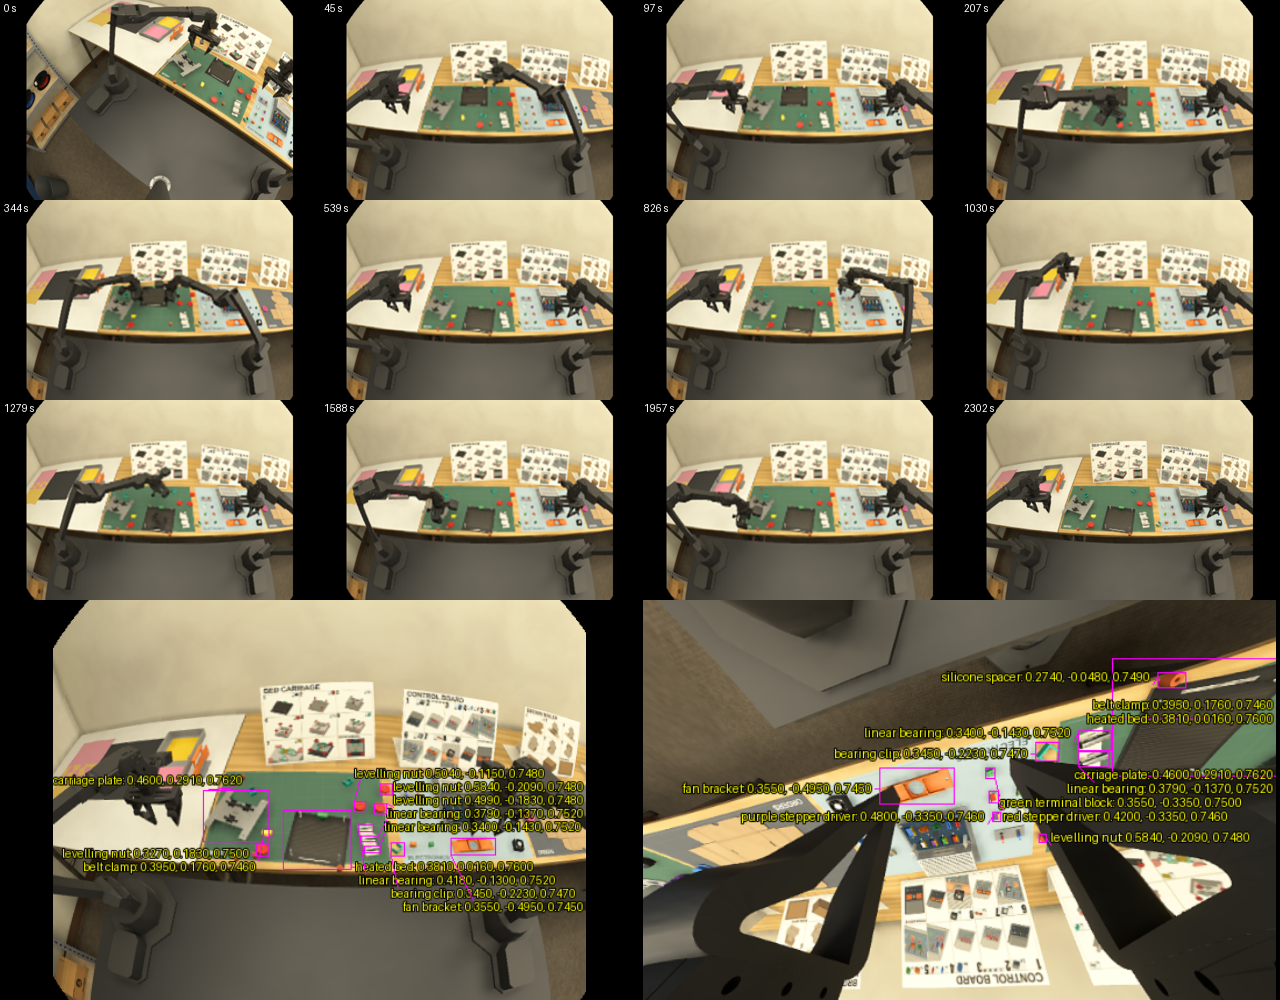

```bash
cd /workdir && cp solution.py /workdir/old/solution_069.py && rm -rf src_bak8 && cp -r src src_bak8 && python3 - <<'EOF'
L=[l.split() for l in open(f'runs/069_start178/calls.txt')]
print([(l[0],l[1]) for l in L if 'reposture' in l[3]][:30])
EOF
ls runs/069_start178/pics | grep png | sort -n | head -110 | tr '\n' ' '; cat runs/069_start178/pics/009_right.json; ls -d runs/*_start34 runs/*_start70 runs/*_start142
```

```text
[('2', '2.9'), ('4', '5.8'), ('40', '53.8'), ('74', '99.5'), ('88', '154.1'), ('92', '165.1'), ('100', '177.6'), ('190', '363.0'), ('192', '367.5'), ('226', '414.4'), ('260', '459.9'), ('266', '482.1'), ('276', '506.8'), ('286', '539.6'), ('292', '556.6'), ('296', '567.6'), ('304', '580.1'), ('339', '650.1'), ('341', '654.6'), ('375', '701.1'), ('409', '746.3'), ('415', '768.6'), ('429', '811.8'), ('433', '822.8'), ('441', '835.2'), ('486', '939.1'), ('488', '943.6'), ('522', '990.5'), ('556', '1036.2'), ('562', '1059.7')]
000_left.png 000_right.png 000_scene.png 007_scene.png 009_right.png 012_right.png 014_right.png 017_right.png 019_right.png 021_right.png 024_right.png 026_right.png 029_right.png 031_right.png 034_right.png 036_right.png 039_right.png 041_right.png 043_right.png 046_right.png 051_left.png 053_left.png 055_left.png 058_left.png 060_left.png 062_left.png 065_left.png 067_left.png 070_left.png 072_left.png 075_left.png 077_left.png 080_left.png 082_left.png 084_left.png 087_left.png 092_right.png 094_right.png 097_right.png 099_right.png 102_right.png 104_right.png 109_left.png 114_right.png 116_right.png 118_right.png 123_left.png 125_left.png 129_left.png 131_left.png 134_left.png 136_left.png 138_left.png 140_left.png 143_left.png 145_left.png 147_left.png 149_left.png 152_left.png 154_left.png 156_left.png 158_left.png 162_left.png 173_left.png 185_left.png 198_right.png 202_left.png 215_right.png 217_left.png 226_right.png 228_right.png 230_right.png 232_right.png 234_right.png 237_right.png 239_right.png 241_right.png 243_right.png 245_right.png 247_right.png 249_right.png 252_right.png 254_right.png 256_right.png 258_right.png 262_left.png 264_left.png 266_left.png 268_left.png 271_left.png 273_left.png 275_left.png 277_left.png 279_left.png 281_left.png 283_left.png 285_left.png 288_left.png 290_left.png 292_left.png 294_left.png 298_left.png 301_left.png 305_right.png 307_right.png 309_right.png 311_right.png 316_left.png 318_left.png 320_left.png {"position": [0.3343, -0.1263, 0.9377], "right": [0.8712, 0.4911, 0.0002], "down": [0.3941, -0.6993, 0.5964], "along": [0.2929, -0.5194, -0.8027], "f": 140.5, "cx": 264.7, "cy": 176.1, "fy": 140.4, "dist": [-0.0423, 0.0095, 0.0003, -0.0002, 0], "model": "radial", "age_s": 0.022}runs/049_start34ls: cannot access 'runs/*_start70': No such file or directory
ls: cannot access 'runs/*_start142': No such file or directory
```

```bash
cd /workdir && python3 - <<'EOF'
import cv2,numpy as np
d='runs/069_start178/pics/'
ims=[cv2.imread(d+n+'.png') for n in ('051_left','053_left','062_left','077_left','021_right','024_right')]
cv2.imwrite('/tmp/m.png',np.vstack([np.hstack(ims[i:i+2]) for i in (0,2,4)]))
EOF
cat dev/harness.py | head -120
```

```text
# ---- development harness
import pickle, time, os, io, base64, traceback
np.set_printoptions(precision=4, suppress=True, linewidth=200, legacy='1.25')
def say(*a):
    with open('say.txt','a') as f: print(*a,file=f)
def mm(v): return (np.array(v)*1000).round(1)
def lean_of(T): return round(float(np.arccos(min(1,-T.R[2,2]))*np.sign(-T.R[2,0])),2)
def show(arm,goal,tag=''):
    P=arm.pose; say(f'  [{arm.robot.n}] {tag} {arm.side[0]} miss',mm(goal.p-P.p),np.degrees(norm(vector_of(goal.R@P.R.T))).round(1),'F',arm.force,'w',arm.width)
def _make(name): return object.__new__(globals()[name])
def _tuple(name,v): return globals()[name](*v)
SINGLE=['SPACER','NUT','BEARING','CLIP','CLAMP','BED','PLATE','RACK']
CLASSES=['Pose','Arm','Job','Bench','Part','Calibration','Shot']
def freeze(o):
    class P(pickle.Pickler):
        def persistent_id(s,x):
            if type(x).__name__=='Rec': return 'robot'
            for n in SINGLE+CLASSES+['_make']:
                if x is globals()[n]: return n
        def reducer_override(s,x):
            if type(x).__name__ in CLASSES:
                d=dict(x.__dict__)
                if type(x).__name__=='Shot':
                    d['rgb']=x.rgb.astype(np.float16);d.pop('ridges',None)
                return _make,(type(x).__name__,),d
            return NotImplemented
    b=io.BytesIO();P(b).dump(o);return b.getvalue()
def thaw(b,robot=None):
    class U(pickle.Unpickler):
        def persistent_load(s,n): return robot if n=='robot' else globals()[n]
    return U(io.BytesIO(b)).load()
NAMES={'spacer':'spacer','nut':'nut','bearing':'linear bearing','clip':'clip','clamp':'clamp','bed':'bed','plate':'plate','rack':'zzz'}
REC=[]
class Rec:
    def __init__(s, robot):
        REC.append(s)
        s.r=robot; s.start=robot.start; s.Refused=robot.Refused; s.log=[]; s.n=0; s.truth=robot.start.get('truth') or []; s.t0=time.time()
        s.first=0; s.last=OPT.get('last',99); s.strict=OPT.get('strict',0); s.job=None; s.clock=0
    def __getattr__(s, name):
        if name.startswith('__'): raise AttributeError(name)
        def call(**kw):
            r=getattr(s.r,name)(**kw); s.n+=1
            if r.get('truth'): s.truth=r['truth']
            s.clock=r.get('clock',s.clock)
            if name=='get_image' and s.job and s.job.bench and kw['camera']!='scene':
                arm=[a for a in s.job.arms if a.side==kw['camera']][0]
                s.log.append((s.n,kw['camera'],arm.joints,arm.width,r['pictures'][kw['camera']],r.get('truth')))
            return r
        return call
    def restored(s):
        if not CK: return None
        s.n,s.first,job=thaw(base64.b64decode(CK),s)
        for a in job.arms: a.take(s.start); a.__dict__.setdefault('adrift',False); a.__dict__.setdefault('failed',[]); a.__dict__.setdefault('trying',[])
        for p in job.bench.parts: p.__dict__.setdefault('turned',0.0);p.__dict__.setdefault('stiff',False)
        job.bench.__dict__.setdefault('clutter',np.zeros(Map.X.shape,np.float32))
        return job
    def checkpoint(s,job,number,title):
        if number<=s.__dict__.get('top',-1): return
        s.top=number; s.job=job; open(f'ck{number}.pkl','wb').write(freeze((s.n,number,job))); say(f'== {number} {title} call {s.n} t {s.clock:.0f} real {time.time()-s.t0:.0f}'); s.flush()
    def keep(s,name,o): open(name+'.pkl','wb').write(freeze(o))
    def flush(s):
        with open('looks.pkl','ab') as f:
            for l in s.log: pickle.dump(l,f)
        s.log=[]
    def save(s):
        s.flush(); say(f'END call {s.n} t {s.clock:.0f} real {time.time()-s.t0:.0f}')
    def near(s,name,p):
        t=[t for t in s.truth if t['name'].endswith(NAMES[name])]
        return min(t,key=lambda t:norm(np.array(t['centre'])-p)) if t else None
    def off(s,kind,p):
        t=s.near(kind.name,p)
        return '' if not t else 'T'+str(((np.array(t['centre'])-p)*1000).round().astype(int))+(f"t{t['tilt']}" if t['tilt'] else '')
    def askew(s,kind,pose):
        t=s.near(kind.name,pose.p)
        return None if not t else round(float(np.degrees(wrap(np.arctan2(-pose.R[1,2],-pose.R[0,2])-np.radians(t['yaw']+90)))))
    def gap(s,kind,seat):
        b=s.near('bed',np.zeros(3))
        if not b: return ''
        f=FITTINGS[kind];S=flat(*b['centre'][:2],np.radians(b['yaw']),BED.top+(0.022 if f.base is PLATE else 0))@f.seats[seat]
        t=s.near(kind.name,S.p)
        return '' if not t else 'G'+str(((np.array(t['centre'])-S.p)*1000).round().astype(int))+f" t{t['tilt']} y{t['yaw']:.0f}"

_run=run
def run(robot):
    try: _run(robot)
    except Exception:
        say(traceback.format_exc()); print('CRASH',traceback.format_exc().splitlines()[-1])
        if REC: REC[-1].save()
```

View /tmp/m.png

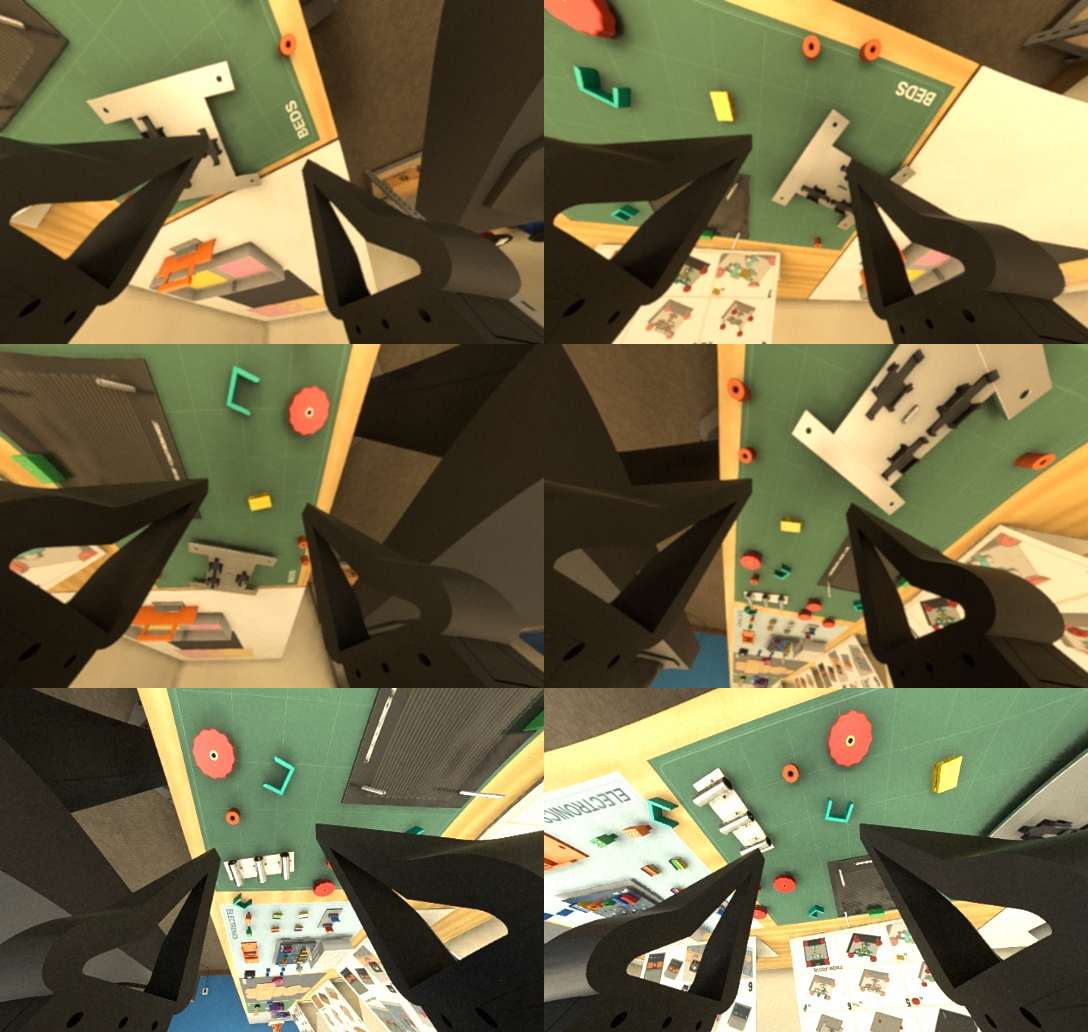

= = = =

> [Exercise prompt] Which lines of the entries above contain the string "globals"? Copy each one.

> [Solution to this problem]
def _make(name): return object.__new__(globals()[name])
def _tuple(name,v): return globals()[name](*v)
                if x is globals()[n]: return n
        def persistent_load(s,n): return robot if n=='robot' else globals()[n]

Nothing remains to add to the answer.